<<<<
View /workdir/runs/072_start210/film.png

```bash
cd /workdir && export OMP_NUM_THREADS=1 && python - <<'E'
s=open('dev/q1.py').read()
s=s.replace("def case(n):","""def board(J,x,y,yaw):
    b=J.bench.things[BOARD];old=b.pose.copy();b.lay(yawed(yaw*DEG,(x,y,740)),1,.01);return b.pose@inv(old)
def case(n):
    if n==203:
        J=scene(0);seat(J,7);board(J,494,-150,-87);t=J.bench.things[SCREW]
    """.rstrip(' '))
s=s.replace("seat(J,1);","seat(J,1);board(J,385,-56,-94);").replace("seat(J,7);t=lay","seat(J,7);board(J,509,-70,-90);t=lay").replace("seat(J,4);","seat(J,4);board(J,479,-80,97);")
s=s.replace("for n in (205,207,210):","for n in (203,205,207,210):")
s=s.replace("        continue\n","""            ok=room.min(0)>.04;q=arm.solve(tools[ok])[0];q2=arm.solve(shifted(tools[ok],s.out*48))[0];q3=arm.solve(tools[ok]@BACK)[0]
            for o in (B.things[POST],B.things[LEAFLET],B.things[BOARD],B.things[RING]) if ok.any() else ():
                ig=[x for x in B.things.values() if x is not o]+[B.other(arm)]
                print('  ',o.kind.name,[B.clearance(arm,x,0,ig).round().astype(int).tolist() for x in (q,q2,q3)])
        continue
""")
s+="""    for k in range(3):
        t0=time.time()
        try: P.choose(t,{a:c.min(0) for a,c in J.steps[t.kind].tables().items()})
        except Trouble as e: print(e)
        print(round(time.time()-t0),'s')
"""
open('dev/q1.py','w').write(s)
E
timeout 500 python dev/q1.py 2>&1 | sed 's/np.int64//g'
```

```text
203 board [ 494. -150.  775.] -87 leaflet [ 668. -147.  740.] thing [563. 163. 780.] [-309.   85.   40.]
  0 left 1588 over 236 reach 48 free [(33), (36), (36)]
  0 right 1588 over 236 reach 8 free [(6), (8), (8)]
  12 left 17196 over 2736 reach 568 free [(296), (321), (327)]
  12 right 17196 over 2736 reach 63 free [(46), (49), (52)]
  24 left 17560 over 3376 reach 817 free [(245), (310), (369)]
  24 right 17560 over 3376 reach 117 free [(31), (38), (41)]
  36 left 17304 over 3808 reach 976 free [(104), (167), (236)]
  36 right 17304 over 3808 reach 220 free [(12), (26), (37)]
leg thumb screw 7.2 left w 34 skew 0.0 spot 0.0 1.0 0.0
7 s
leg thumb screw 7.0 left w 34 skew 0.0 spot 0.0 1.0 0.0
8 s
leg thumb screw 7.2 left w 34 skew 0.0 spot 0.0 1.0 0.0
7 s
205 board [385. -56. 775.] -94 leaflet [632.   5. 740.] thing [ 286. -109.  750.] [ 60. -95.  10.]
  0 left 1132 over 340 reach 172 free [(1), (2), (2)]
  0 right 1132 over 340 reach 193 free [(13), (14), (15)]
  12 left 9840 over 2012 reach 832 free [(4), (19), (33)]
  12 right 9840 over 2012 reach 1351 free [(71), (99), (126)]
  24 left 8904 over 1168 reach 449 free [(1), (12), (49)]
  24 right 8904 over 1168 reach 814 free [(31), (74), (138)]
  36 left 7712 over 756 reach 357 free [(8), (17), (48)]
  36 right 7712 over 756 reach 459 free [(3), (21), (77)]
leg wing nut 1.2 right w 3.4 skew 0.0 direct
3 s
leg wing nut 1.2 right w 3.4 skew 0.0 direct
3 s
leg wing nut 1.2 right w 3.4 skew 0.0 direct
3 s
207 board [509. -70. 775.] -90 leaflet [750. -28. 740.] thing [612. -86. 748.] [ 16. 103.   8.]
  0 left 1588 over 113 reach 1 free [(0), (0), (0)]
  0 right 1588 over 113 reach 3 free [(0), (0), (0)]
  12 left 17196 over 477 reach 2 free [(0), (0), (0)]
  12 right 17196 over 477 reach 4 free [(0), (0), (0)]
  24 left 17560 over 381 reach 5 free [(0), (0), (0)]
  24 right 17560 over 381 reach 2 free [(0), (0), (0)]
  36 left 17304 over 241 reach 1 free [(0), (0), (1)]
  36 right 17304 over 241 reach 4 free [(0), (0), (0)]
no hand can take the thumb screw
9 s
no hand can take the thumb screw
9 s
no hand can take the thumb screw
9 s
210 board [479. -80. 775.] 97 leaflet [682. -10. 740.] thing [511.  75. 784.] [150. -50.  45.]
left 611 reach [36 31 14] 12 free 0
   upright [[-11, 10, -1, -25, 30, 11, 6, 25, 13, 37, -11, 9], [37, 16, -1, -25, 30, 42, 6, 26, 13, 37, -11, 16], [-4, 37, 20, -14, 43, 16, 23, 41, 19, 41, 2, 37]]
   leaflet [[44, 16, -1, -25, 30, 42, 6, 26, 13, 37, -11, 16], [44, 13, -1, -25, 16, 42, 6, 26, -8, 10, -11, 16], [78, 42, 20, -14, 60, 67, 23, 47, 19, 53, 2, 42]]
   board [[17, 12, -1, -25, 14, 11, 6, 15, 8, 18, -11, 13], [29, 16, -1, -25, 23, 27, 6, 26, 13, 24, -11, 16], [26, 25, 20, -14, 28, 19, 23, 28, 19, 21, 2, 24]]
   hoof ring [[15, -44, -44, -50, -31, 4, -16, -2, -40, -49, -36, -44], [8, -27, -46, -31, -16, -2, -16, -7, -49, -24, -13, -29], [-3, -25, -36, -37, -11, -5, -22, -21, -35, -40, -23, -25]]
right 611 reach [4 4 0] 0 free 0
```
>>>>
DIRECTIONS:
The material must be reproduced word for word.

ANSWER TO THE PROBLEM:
View /workdir/runs/072_start210/film.png

```bash
cd /workdir && export OMP_NUM_THREADS=1 && python - <<'E'
s=open('dev/q1.py').read()
s=s.replace("def case(n):","""def board(J,x,y,yaw):
    b=J.bench.things[BOARD];old=b.pose.copy();b.lay(yawed(yaw*DEG,(x,y,740)),1,.01);return b.pose@inv(old)
def case(n):
    if n==203:
        J=scene(0);seat(J,7);board(J,494,-150,-87);t=J.bench.things[SCREW]
    """.rstrip(' '))
s=s.replace("seat(J,1);","seat(J,1);board(J,385,-56,-94);").replace("seat(J,7);t=lay","seat(J,7);board(J,509,-70,-90);t=lay").replace("seat(J,4);","seat(J,4);board(J,479,-80,97);")
s=s.replace("for n in (205,207,210):","for n in (203,205,207,210):")
s=s.replace("        continue\n","""            ok=room.min(0)>.04;q=arm.solve(tools[ok])[0];q2=arm.solve(shifted(tools[ok],s.out*48))[0];q3=arm.solve(tools[ok]@BACK)[0]
            for o in (B.things[POST],B.things[LEAFLET],B.things[BOARD],B.things[RING]) if ok.any() else ():
                ig=[x for x in B.things.values() if x is not o]+[B.other(arm)]
                print('  ',o.kind.name,[B.clearance(arm,x,0,ig).round().astype(int).tolist() for x in (q,q2,q3)])
        continue
""")
s+="""    for k in range(3):
        t0=time.time()
        try: P.choose(t,{a:c.min(0) for a,c in J.steps[t.kind].tables().items()})
        except Trouble as e: print(e)
        print(round(time.time()-t0),'s')
"""
open('dev/q1.py','w').write(s)
E
timeout 500 python dev/q1.py 2>&1 | sed 's/np.int64//g'
```

```text
203 board [ 494. -150.  775.] -87 leaflet [ 668. -147.  740.] thing [563. 163. 780.] [-309.   85.   40.]
  0 left 1588 over 236 reach 48 free [(33), (36), (36)]
  0 right 1588 over 236 reach 8 free [(6), (8), (8)]
  12 left 17196 over 2736 reach 568 free [(296), (321), (327)]
  12 right 17196 over 2736 reach 63 free [(46), (49), (52)]
  24 left 17560 over 3376 reach 817 free [(245), (310), (369)]
  24 right 17560 over 3376 reach 117 free [(31), (38), (41)]
  36 left 17304 over 3808 reach 976 free [(104), (167), (236)]
  36 right 17304 over 3808 reach 220 free [(12), (26), (37)]
leg thumb screw 7.2 left w 34 skew 0.0 spot 0.0 1.0 0.0
7 s
leg thumb screw 7.0 left w 34 skew 0.0 spot 0.0 1.0 0.0
8 s
leg thumb screw 7.2 left w 34 skew 0.0 spot 0.0 1.0 0.0
7 s
205 board [385. -56. 775.] -94 leaflet [632.   5. 740.] thing [ 286. -109.  750.] [ 60. -95.  10.]
  0 left 1132 over 340 reach 172 free [(1), (2), (2)]
  0 right 1132 over 340 reach 193 free [(13), (14), (15)]
  12 left 9840 over 2012 reach 832 free [(4), (19), (33)]
  12 right 9840 over 2012 reach 1351 free [(71), (99), (126)]
  24 left 8904 over 1168 reach 449 free [(1), (12), (49)]
  24 right 8904 over 1168 reach 814 free [(31), (74), (138)]
  36 left 7712 over 756 reach 357 free [(8), (17), (48)]
  36 right 7712 over 756 reach 459 free [(3), (21), (77)]
leg wing nut 1.2 right w 3.4 skew 0.0 direct
3 s
leg wing nut 1.2 right w 3.4 skew 0.0 direct
3 s
leg wing nut 1.2 right w 3.4 skew 0.0 direct
3 s
207 board [509. -70. 775.] -90 leaflet [750. -28. 740.] thing [612. -86. 748.] [ 16. 103.   8.]
  0 left 1588 over 113 reach 1 free [(0), (0), (0)]
  0 right 1588 over 113 reach 3 free [(0), (0), (0)]
  12 left 17196 over 477 reach 2 free [(0), (0), (0)]
  12 right 17196 over 477 reach 4 free [(0), (0), (0)]
  24 left 17560 over 381 reach 5 free [(0), (0), (0)]
  24 right 17560 over 381 reach 2 free [(0), (0), (0)]
  36 left 17304 over 241 reach 1 free [(0), (0), (1)]
  36 right 17304 over 241 reach 4 free [(0), (0), (0)]
no hand can take the thumb screw
9 s
no hand can take the thumb screw
9 s
no hand can take the thumb screw
9 s
210 board [479. -80. 775.] 97 leaflet [682. -10. 740.] thing [511.  75. 784.] [150. -50.  45.]
left 611 reach [36 31 14] 12 free 0
   upright [[-11, 10, -1, -25, 30, 11, 6, 25, 13, 37, -11, 9], [37, 16, -1, -25, 30, 42, 6, 26, 13, 37, -11, 16], [-4, 37, 20, -14, 43, 16, 23, 41, 19, 41, 2, 37]]
   leaflet [[44, 16, -1, -25, 30, 42, 6, 26, 13, 37, -11, 16], [44, 13, -1, -25, 16, 42, 6, 26, -8, 10, -11, 16], [78, 42, 20, -14, 60, 67, 23, 47, 19, 53, 2, 42]]
   board [[17, 12, -1, -25, 14, 11, 6, 15, 8, 18, -11, 13], [29, 16, -1, -25, 23, 27, 6, 26, 13, 24, -11, 16], [26, 25, 20, -14, 28, 19, 23, 28, 19, 21, 2, 24]]
   hoof ring [[15, -44, -44, -50, -31, 4, -16, -2, -40, -49, -36, -44], [8, -27, -46, -31, -16, -2, -16, -7, -49, -24, -13, -29], [-3, -25, -36, -37, -11, -5, -22, -21, -35, -40, -23, -25]]
right 611 reach [4 4 0] 0 free 0
```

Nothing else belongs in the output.